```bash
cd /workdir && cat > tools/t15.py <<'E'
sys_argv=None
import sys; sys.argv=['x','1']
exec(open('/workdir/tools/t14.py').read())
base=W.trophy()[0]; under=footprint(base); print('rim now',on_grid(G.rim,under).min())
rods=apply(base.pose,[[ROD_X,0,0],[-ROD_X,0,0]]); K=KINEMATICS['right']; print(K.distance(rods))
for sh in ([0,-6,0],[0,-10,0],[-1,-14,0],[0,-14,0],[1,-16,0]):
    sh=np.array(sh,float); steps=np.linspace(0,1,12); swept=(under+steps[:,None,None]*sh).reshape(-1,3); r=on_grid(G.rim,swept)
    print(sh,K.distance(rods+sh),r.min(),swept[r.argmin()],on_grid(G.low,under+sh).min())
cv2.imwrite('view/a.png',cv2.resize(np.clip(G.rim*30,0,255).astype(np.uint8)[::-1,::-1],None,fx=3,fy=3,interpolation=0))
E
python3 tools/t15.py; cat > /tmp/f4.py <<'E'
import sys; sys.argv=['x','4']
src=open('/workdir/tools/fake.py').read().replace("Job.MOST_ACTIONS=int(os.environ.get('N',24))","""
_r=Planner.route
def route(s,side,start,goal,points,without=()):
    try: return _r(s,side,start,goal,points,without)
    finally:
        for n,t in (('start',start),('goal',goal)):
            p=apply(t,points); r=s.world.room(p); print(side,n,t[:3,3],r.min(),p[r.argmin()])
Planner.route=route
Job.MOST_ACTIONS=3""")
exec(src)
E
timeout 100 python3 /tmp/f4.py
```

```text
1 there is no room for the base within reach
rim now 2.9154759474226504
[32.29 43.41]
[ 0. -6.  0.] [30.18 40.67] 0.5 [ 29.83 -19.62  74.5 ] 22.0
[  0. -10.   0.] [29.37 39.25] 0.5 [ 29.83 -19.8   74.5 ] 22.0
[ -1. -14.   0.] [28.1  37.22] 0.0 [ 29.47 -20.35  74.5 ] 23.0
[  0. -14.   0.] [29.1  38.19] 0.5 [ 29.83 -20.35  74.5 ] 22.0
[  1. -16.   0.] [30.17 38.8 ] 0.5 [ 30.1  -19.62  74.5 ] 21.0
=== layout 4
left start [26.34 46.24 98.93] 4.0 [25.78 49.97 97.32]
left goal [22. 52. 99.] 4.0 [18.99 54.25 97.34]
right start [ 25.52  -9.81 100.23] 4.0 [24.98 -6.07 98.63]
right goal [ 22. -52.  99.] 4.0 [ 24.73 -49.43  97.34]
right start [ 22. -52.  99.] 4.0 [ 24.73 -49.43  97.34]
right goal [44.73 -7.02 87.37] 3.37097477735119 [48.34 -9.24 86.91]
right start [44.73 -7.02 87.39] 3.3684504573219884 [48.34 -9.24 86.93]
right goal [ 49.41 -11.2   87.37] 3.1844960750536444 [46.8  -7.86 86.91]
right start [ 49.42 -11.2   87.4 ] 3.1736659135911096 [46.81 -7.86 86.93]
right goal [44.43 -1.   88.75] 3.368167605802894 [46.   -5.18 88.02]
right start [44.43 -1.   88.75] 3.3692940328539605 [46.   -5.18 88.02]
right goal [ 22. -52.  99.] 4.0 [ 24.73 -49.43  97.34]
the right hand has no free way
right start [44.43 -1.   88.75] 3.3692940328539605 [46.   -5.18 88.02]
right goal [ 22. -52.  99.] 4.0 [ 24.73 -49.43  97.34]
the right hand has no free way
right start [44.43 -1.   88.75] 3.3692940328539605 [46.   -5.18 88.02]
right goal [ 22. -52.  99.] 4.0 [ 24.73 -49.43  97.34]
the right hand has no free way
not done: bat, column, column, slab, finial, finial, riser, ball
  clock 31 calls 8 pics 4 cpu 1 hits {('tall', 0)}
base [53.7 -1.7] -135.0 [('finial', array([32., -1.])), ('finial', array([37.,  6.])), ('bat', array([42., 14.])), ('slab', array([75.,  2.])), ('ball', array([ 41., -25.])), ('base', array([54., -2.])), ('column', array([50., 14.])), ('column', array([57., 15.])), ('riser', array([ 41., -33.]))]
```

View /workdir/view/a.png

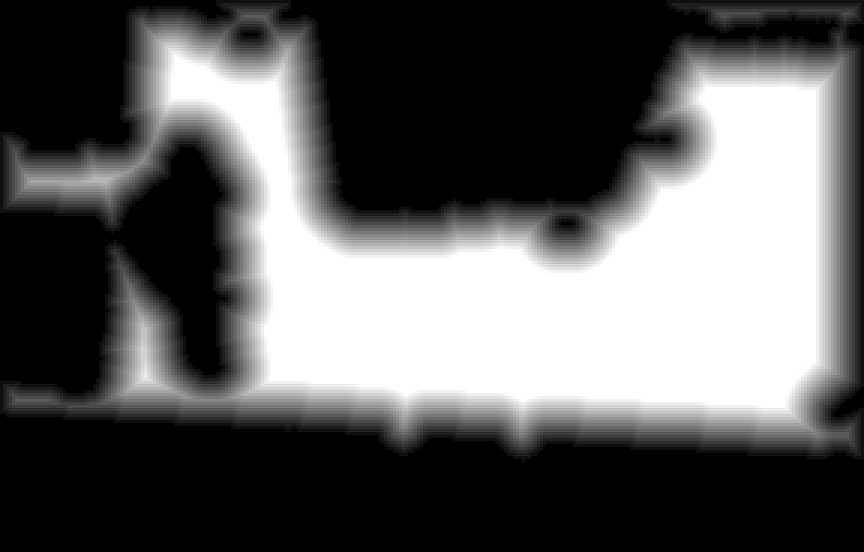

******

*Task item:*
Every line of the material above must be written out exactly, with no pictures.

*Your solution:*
```bash
cd /workdir && cat > tools/t15.py <<'E'
sys_argv=None
import sys; sys.argv=['x','1']
exec(open('/workdir/tools/t14.py').read())
base=W.trophy()[0]; under=footprint(base); print('rim now',on_grid(G.rim,under).min())
rods=apply(base.pose,[[ROD_X,0,0],[-ROD_X,0,0]]); K=KINEMATICS['right']; print(K.distance(rods))
for sh in ([0,-6,0],[0,-10,0],[-1,-14,0],[0,-14,0],[1,-16,0]):
    sh=np.array(sh,float); steps=np.linspace(0,1,12); swept=(under+steps[:,None,None]*sh).reshape(-1,3); r=on_grid(G.rim,swept)
    print(sh,K.distance(rods+sh),r.min(),swept[r.argmin()],on_grid(G.low,under+sh).min())
cv2.imwrite('view/a.png',cv2.resize(np.clip(G.rim*30,0,255).astype(np.uint8)[::-1,::-1],None,fx=3,fy=3,interpolation=0))
E
python3 tools/t15.py; cat > /tmp/f4.py <<'E'
import sys; sys.argv=['x','4']
src=open('/workdir/tools/fake.py').read().replace("Job.MOST_ACTIONS=int(os.environ.get('N',24))","""
_r=Planner.route
def route(s,side,start,goal,points,without=()):
    try: return _r(s,side,start,goal,points,without)
    finally:
        for n,t in (('start',start),('goal',goal)):
            p=apply(t,points); r=s.world.room(p); print(side,n,t[:3,3],r.min(),p[r.argmin()])
Planner.route=route
Job.MOST_ACTIONS=3""")
exec(src)
E
timeout 100 python3 /tmp/f4.py
```

```text
1 there is no room for the base within reach
rim now 2.9154759474226504
[32.29 43.41]
[ 0. -6.  0.] [30.18 40.67] 0.5 [ 29.83 -19.62  74.5 ] 22.0
[  0. -10.   0.] [29.37 39.25] 0.5 [ 29.83 -19.8   74.5 ] 22.0
[ -1. -14.   0.] [28.1  37.22] 0.0 [ 29.47 -20.35  74.5 ] 23.0
[  0. -14.   0.] [29.1  38.19] 0.5 [ 29.83 -20.35  74.5 ] 22.0
[  1. -16.   0.] [30.17 38.8 ] 0.5 [ 30.1  -19.62  74.5 ] 21.0
=== layout 4
left start [26.34 46.24 98.93] 4.0 [25.78 49.97 97.32]
left goal [22. 52. 99.] 4.0 [18.99 54.25 97.34]
right start [ 25.52  -9.81 100.23] 4.0 [24.98 -6.07 98.63]
right goal [ 22. -52.  99.] 4.0 [ 24.73 -49.43  97.34]
right start [ 22. -52.  99.] 4.0 [ 24.73 -49.43  97.34]
right goal [44.73 -7.02 87.37] 3.37097477735119 [48.34 -9.24 86.91]
right start [44.73 -7.02 87.39] 3.3684504573219884 [48.34 -9.24 86.93]
right goal [ 49.41 -11.2   87.37] 3.1844960750536444 [46.8  -7.86 86.91]
right start [ 49.42 -11.2   87.4 ] 3.1736659135911096 [46.81 -7.86 86.93]
right goal [44.43 -1.   88.75] 3.368167605802894 [46.   -5.18 88.02]
right start [44.43 -1.   88.75] 3.3692940328539605 [46.   -5.18 88.02]
right goal [ 22. -52.  99.] 4.0 [ 24.73 -49.43  97.34]
the right hand has no free way
right start [44.43 -1.   88.75] 3.3692940328539605 [46.   -5.18 88.02]
right goal [ 22. -52.  99.] 4.0 [ 24.73 -49.43  97.34]
the right hand has no free way
right start [44.43 -1.   88.75] 3.3692940328539605 [46.   -5.18 88.02]
right goal [ 22. -52.  99.] 4.0 [ 24.73 -49.43  97.34]
the right hand has no free way
not done: bat, column, column, slab, finial, finial, riser, ball
  clock 31 calls 8 pics 4 cpu 1 hits {('tall', 0)}
base [53.7 -1.7] -135.0 [('finial', array([32., -1.])), ('finial', array([37.,  6.])), ('bat', array([42., 14.])), ('slab', array([75.,  2.])), ('ball', array([ 41., -25.])), ('base', array([54., -2.])), ('column', array([50., 14.])), ('column', array([57., 15.])), ('riser', array([ 41., -33.]))]
```

View /workdir/view/a.png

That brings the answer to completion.